フランスの作曲家、ジョルジュ・ビゼーを紹介したいと思います。

ビゼーといえば、歌劇「カルメン」と組曲「アルルの女」が有名です。

その他の作品というと「交響曲ハ長調」と25歳のときのオペラデビュー作の「真珠採り」くらいでしょうか。

「真珠採り」でオペラ作曲家として評価されたあと、なかなかヒット作がでなくて、苦しんでいるところに、フランスの作家ドーデーの戯曲「アルルの女」に音楽をつけてほしいと依頼が舞い込みます。

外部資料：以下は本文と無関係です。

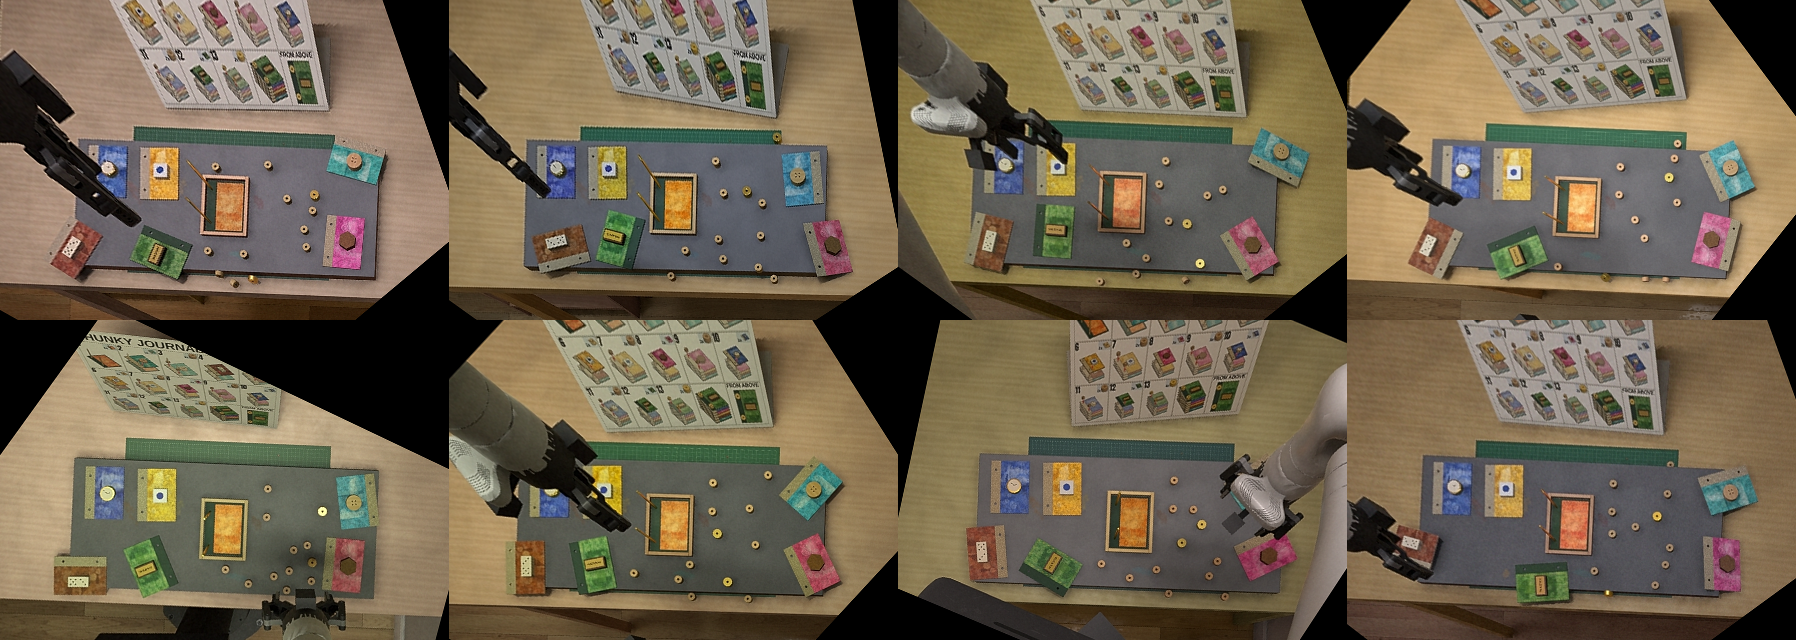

アルルの女の内容は、お金持ちの家に生まれた青年が、アルルの町で出会った女性に一目惚れをして恋い焦がれながら、結婚が出来ないことを知って、最後は飛び降り自殺をしてしまうという悲劇です。舞台は失敗しましたが、ビゼーの音楽は高く評価されました。

そこで、ビゼーはこの劇付随音楽「アルルの女」27曲から演奏会用に編集し直したのが、「第一組曲アルルの女」です。

自信を取り戻したビゼーは、二年後歌劇「カルメン」を完成させます。
しかし、翌年初演から3ヶ月後敗血症のため36歳の若さで亡くなります。
これからというところで残念です。

ビゼーの死後、友人のエルネスト・ギローが第一組曲と違う曲を選んで編曲したのが、アルルの女第二組曲です。組曲は4曲から成るものですが、あと一曲が決められず、ビゼーの歌劇「美しいパースの娘」からメヌエットを持ってきて3曲めに入れました。

こうして、第一組曲、第二組曲合わせて、組曲「アルルの女」完成しました。

ビゼーならではの一度聴いたら忘れることの出来ない第一組曲の前奏曲は有名です。

この曲を聞いていると、色彩豊かな南フランスの感じが伝わってきます。
とても美しい曲ですが、なにか、鮮やかな色の中に紺色が交じる感じもします。この物語が悲劇に向かっていくのを暗示しているようです。
2曲目のメヌエットも名曲です。

でも、この曲を最も有名にしたのが、第二組曲のあの「美しいパースの娘」から持ってきたメヌエットでした。

演奏は、どれか一枚と考えると、この曲の不動の名盤、アンドレ・クリュイタンス指揮、パリ音楽院管弦楽団です。
録音は1964年です。
クリュイタンスはフランスの曲は、とても鮮やかに演奏します。それでいて、自殺する青年の心情も見事に描いていて、僕も長年聞いている愛聴盤です。

もう一枚紹介するならば、とても危険な美しさを伴うヘルベルト・ケーゲル指揮ドレスデンフィルハーモニー管弦楽団です。

とても危険です。
身震いするほどの美しさと、それでいて暗さ、死がつきまとっている感じがします。

以前は、入手困難なCDだったそうで、ネットオークションでかなり高額で取引されたようです。

それもわかるような凄絶な演奏です。

僕は、普通にタワレコで500円で購入しました。

ケーゲルは、当時東ドイツの指揮者でしたが、ベルリンの壁崩壊とともに、ピストル自殺していまいます。アルルの女も晩年の演奏なので青年に気持ちを重ねられたのかも知れませんね。

クラシック音楽初心者でも、とても聴きやすく、メロディも美しい「アルルの女」を紹介しました。僕もこの曲で、ビゼーを知りましたが、ここから、歌劇「カルメン」に入っていきました。
といういことで、ビゼーはオペラ入門の道でもあるんですね。

また別の機会に「カルメン」を紹介したいと思います。